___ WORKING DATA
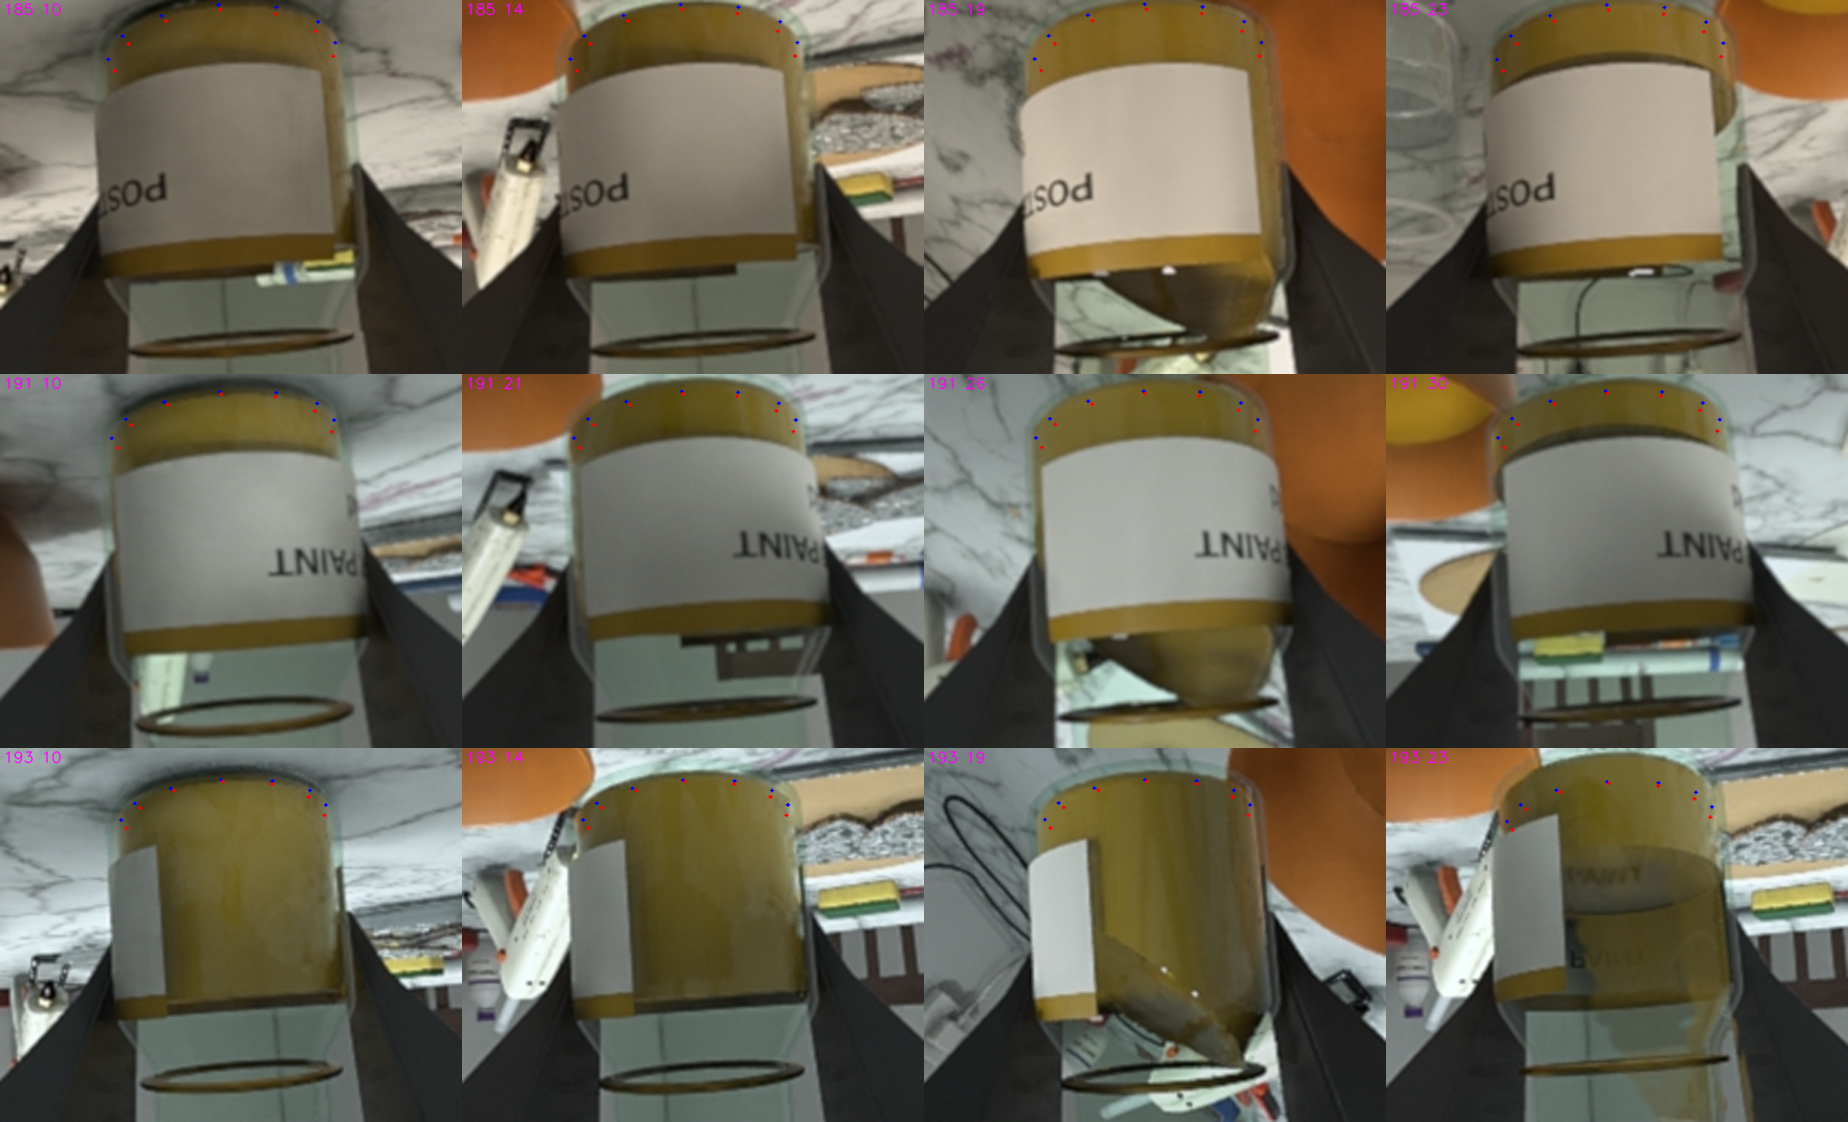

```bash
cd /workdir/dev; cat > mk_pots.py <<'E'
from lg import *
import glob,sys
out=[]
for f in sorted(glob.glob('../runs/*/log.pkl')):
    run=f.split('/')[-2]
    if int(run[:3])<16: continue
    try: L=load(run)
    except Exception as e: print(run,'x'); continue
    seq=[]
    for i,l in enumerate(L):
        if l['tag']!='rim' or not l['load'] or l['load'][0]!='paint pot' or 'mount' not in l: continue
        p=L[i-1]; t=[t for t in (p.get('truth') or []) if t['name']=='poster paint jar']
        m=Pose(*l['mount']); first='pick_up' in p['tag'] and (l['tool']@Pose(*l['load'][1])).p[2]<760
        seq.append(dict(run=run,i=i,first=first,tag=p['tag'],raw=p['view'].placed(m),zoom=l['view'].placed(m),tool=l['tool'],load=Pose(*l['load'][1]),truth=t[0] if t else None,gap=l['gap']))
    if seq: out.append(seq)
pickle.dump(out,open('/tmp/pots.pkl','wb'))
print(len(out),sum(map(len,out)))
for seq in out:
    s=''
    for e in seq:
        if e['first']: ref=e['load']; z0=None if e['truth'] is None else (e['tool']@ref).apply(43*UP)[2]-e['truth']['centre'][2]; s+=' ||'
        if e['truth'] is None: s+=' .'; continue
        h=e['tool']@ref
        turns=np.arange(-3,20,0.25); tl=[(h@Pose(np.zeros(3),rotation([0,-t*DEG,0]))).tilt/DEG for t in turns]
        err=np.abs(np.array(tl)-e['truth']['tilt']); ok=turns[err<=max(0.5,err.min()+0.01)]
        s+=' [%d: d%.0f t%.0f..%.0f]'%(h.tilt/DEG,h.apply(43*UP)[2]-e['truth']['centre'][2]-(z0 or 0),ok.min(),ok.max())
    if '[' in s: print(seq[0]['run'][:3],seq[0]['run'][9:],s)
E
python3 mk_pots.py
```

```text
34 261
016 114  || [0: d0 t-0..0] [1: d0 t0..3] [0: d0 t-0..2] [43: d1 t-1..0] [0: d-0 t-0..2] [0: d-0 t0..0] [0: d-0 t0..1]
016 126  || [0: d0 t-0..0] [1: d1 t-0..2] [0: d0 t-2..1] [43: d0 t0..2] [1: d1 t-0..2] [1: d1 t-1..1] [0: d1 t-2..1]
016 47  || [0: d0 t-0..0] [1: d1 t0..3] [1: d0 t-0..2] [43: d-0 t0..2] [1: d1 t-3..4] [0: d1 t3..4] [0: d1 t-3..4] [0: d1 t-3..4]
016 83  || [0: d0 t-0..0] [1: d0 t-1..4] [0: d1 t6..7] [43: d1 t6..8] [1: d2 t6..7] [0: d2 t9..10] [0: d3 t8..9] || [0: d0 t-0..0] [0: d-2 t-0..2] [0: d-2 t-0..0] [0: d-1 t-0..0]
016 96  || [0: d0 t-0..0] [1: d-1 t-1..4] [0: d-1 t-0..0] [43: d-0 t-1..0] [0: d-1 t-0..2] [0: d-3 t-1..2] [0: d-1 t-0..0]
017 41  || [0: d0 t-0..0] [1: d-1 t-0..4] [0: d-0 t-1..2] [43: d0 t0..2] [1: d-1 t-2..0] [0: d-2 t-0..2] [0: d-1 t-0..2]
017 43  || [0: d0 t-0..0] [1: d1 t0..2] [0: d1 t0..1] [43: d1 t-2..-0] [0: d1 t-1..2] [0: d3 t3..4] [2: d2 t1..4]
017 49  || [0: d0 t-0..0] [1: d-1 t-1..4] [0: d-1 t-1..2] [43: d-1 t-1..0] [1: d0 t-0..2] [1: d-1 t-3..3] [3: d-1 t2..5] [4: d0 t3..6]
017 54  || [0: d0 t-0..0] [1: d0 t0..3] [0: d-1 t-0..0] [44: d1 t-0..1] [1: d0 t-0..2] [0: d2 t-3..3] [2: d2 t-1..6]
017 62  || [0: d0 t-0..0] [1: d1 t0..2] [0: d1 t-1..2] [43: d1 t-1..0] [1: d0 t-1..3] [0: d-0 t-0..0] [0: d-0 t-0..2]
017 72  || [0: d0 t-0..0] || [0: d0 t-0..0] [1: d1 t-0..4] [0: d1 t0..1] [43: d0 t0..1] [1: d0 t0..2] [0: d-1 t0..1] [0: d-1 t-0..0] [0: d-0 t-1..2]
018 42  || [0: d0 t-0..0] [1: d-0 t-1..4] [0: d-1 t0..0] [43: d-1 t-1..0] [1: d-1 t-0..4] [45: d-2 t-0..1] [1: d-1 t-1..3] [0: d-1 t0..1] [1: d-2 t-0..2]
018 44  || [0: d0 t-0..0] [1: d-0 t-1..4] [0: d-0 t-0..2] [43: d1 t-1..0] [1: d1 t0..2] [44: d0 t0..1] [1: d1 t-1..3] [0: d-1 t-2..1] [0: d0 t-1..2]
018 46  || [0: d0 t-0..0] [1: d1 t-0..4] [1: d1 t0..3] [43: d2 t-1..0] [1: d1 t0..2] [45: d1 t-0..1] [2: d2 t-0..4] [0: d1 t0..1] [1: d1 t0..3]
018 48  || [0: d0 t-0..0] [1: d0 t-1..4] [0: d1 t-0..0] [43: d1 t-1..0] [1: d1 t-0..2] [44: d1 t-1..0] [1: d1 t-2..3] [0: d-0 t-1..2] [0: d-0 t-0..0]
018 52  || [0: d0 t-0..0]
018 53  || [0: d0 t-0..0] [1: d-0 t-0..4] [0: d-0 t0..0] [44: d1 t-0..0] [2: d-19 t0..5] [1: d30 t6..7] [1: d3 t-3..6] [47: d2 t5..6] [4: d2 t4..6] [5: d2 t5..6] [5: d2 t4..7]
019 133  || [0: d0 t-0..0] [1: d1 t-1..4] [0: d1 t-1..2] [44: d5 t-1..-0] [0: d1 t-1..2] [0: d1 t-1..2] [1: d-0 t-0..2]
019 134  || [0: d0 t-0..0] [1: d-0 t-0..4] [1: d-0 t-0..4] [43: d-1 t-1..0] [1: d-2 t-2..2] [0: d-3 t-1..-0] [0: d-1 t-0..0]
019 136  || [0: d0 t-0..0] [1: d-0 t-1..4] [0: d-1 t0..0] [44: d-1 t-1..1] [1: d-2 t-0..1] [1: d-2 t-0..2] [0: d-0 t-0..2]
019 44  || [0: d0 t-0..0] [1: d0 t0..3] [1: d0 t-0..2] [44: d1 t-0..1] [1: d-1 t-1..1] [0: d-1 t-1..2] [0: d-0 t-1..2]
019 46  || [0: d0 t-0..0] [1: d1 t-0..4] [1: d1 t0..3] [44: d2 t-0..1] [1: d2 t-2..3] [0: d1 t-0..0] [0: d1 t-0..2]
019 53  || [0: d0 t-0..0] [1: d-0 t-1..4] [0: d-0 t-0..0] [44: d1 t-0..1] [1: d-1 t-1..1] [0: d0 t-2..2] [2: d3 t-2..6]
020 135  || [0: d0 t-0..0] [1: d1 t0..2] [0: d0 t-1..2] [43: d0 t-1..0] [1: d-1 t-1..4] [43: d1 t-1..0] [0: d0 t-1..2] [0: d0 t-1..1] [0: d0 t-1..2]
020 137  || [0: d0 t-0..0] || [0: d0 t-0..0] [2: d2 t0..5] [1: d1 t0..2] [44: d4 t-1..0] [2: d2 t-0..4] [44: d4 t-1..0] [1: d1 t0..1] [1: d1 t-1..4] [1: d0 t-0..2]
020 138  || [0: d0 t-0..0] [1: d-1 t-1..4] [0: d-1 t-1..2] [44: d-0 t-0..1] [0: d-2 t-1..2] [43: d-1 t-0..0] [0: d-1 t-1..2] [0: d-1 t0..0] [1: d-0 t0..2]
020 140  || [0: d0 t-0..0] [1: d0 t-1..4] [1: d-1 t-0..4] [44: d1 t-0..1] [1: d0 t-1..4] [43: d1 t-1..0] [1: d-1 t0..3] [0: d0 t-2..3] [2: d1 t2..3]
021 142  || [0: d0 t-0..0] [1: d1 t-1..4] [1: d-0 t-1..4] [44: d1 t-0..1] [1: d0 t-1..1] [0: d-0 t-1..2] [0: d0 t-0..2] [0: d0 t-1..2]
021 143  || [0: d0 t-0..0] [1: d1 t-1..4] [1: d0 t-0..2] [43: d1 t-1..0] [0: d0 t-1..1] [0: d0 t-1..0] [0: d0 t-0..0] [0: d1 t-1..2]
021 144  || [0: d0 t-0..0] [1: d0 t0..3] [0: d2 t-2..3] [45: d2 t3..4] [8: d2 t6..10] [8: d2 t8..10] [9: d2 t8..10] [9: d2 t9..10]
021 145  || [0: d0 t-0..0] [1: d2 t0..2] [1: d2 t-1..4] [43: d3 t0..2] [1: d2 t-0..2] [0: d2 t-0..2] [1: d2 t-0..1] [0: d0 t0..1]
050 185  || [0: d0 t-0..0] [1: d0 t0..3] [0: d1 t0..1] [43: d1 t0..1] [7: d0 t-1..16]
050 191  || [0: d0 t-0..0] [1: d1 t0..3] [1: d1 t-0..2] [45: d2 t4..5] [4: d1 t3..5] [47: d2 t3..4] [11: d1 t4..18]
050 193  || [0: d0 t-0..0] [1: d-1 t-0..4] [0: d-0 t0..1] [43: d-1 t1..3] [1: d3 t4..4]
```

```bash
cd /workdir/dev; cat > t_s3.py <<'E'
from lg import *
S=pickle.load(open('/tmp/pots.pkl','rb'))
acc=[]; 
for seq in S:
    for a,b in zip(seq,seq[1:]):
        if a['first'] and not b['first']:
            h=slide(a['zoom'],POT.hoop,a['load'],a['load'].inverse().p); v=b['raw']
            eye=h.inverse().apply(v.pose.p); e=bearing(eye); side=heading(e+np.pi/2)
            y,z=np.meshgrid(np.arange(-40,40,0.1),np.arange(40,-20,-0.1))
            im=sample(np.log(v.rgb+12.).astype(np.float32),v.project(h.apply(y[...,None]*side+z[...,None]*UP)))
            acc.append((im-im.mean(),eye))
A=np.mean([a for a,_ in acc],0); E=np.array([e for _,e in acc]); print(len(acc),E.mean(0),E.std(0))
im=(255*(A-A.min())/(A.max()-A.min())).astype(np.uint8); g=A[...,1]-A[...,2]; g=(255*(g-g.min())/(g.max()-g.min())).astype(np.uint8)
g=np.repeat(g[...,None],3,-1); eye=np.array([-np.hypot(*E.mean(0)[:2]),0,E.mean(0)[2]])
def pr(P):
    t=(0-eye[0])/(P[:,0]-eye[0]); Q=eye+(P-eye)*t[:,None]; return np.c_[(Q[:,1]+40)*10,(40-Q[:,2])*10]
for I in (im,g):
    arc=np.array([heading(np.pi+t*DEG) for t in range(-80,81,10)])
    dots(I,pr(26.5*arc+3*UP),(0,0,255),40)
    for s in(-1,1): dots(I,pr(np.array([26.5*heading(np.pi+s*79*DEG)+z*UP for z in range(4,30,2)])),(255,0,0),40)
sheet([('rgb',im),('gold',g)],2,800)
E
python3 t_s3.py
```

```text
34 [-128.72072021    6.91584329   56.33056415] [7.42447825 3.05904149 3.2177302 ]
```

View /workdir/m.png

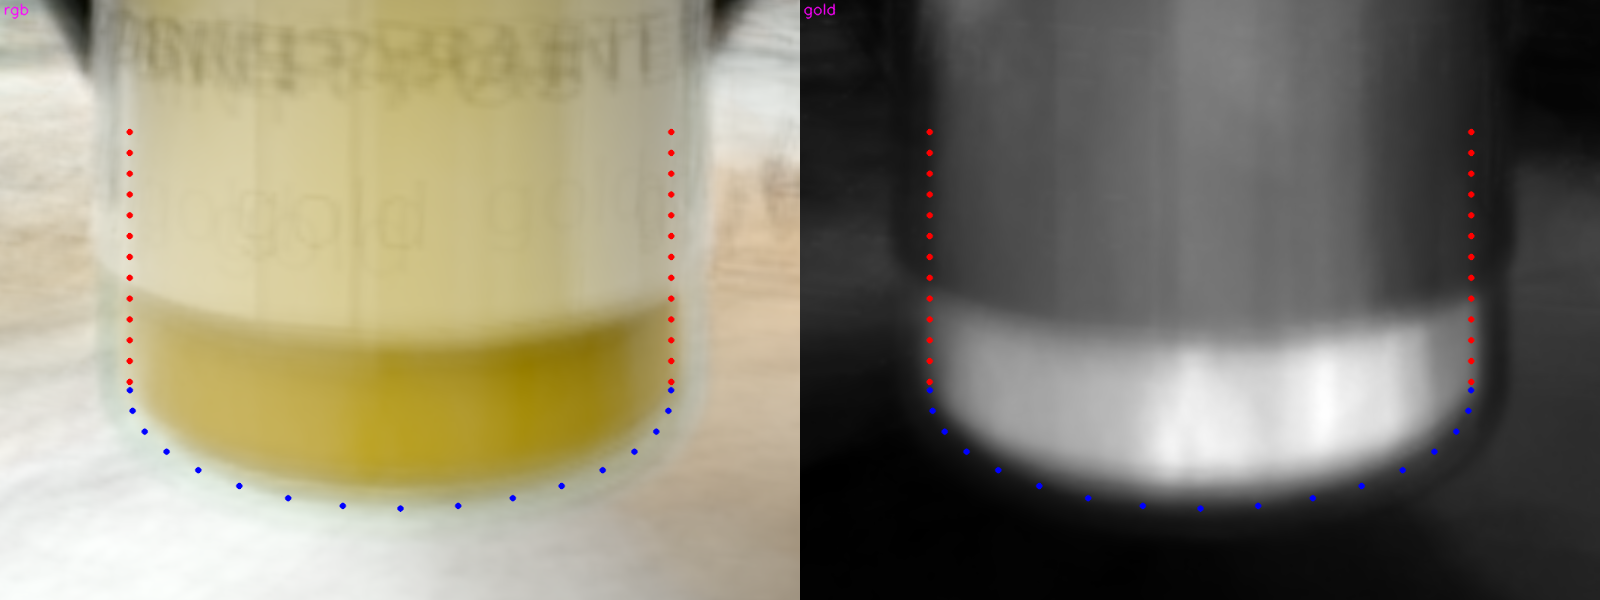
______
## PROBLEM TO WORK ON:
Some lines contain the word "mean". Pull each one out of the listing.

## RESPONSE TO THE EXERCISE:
            acc.append((im-im.mean(),eye))
A=np.mean([a for a,_ in acc],0); E=np.array([e for _,e in acc]); print(len(acc),E.mean(0),E.std(0))
g=np.repeat(g[...,None],3,-1); eye=np.array([-np.hypot(*E.mean(0)[:2]),0,E.mean(0)[2]])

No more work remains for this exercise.